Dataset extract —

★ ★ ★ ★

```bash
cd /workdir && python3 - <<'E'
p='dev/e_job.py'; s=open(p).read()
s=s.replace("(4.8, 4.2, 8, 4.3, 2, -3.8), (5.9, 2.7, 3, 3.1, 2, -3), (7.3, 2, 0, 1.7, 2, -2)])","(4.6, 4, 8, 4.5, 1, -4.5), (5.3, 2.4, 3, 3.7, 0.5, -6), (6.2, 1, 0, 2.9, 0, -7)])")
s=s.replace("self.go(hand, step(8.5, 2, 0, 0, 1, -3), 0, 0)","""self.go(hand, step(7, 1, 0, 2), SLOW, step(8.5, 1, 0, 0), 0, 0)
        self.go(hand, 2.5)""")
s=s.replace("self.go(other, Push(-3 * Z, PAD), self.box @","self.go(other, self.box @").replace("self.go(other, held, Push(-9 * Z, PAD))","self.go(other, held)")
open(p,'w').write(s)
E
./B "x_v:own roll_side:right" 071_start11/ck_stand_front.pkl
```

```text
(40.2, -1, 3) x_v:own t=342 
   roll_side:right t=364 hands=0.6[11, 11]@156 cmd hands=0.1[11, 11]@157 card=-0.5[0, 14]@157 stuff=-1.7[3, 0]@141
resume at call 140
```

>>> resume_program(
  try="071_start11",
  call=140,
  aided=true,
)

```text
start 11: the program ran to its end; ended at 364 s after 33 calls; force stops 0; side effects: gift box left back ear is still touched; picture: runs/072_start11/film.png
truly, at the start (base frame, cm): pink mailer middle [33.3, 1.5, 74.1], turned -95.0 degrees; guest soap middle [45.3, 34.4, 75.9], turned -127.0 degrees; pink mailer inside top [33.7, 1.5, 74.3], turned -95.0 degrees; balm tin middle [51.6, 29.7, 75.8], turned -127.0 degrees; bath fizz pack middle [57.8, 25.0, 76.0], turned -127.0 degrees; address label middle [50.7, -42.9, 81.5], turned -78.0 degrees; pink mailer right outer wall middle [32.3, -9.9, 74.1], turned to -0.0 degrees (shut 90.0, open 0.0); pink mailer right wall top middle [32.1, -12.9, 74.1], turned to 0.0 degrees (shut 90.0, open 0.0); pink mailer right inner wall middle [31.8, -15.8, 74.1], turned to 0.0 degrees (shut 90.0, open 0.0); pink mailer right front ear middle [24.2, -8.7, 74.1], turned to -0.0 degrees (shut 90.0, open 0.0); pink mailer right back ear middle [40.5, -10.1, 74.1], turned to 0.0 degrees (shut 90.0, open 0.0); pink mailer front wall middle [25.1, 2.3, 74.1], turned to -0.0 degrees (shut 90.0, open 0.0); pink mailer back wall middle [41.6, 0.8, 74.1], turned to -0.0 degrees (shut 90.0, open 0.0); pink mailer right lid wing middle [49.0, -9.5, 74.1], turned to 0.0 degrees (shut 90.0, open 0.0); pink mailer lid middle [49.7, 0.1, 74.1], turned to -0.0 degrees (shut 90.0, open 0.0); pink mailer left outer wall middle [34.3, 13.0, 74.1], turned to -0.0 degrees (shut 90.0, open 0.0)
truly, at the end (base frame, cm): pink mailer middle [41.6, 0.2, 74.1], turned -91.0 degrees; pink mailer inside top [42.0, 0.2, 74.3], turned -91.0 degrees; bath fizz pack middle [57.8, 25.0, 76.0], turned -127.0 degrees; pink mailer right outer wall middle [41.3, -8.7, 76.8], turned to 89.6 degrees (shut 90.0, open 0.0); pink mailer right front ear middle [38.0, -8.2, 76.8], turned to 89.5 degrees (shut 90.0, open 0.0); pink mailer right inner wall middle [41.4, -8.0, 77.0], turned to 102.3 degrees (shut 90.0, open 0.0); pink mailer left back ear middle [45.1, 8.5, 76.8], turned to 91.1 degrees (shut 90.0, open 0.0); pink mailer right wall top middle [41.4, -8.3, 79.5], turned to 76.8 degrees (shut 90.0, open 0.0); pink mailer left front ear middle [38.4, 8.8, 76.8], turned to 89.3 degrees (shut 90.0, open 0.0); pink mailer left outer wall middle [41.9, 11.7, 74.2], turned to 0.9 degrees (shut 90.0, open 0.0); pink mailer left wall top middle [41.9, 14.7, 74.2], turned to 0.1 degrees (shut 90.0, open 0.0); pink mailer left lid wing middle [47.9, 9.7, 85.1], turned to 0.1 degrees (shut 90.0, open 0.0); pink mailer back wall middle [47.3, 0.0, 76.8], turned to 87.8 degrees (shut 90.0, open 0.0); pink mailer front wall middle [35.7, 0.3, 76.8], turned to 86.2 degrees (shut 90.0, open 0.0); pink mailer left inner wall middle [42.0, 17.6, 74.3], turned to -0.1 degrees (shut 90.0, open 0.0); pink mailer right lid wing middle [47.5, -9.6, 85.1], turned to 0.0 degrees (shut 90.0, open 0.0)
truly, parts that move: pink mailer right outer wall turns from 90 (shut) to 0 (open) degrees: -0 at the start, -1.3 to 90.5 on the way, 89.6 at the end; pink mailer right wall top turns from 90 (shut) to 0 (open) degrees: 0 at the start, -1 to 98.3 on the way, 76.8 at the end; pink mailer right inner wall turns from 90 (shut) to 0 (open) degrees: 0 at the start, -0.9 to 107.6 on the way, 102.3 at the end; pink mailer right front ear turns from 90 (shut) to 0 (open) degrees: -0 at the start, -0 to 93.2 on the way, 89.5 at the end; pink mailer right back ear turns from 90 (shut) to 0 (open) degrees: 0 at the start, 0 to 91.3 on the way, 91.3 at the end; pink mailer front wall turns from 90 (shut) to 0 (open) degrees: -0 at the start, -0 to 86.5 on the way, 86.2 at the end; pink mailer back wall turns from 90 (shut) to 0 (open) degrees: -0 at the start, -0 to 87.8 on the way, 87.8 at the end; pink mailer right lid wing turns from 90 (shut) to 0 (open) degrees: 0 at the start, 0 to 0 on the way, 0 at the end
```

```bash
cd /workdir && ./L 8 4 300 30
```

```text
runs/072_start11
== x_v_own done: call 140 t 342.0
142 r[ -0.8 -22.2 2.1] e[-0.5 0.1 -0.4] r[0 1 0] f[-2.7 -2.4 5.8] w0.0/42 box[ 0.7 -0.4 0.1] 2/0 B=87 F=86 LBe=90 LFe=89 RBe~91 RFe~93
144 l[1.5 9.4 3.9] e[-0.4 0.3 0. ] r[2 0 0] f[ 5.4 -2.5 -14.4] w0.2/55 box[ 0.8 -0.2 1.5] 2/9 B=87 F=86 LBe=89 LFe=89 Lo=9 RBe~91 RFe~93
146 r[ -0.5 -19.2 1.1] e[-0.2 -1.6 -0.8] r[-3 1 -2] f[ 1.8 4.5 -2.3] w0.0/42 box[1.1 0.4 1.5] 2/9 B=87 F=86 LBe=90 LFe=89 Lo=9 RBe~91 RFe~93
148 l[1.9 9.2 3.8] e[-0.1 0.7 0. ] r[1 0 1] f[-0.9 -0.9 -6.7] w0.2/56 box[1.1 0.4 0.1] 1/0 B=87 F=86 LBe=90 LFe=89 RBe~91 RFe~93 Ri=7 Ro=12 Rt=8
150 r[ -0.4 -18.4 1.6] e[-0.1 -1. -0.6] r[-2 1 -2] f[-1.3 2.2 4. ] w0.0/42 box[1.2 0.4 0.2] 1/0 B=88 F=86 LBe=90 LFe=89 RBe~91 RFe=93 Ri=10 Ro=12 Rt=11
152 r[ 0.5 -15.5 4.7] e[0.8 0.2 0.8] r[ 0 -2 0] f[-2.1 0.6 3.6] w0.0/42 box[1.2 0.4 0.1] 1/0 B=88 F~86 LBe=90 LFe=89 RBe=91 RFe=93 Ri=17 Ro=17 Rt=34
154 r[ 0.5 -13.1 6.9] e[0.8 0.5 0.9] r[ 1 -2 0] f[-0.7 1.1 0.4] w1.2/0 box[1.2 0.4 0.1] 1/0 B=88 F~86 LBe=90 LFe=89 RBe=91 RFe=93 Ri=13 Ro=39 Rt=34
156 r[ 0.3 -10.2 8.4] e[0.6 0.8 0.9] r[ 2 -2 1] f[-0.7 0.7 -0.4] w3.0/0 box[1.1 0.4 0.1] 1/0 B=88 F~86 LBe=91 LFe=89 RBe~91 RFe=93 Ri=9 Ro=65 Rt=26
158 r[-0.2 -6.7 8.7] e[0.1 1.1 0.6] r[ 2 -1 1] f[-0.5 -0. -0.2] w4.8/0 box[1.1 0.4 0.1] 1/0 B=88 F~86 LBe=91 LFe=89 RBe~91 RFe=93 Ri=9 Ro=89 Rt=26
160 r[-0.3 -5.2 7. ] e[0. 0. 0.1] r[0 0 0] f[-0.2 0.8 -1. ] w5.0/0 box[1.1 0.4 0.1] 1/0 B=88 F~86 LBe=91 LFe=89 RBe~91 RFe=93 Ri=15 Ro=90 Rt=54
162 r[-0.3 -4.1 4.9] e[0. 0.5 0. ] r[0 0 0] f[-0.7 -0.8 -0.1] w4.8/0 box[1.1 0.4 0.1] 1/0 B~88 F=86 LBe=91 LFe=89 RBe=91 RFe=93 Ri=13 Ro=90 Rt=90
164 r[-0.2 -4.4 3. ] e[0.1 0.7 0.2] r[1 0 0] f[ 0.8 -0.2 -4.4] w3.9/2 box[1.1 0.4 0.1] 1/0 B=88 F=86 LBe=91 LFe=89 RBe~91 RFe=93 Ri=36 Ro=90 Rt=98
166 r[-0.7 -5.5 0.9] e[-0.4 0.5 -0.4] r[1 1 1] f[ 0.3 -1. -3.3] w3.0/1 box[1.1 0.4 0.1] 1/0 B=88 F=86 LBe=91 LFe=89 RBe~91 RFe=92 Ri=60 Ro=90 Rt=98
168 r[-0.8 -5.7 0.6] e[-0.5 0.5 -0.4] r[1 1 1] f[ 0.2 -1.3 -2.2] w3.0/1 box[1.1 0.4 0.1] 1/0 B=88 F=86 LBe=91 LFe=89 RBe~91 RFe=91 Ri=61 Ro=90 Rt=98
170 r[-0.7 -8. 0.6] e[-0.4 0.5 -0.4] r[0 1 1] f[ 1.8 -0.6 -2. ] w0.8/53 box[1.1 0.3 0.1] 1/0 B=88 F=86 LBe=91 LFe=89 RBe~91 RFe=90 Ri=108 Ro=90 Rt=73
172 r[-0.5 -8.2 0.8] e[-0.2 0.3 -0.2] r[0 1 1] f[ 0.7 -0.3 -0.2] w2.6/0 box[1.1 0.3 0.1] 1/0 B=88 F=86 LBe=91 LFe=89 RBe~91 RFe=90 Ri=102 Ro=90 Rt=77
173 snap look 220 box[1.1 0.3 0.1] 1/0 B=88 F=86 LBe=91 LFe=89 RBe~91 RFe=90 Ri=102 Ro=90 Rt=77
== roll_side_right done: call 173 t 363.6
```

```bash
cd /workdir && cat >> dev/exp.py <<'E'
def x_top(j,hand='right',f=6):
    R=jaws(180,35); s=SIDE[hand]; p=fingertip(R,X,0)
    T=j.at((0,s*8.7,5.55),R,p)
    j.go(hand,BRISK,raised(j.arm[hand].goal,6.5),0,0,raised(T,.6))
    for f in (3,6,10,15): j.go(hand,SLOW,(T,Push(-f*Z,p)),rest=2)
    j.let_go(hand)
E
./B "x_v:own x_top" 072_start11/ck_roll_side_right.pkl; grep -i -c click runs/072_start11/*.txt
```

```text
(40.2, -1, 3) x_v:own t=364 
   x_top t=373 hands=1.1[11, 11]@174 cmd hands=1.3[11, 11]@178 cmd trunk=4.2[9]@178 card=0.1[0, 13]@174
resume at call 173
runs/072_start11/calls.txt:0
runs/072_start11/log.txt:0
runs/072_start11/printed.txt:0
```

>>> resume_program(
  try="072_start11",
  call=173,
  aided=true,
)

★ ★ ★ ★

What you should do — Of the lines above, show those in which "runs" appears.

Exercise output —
start 11: the program ran to its end; ended at 364 s after 33 calls; force stops 0; side effects: gift box left back ear is still touched; picture: runs/072_start11/film.png
runs/072_start11
./B "x_v:own x_top" 072_start11/ck_roll_side_right.pkl; grep -i -c click runs/072_start11/*.txt
runs/072_start11/calls.txt:0
runs/072_start11/log.txt:0
runs/072_start11/printed.txt:0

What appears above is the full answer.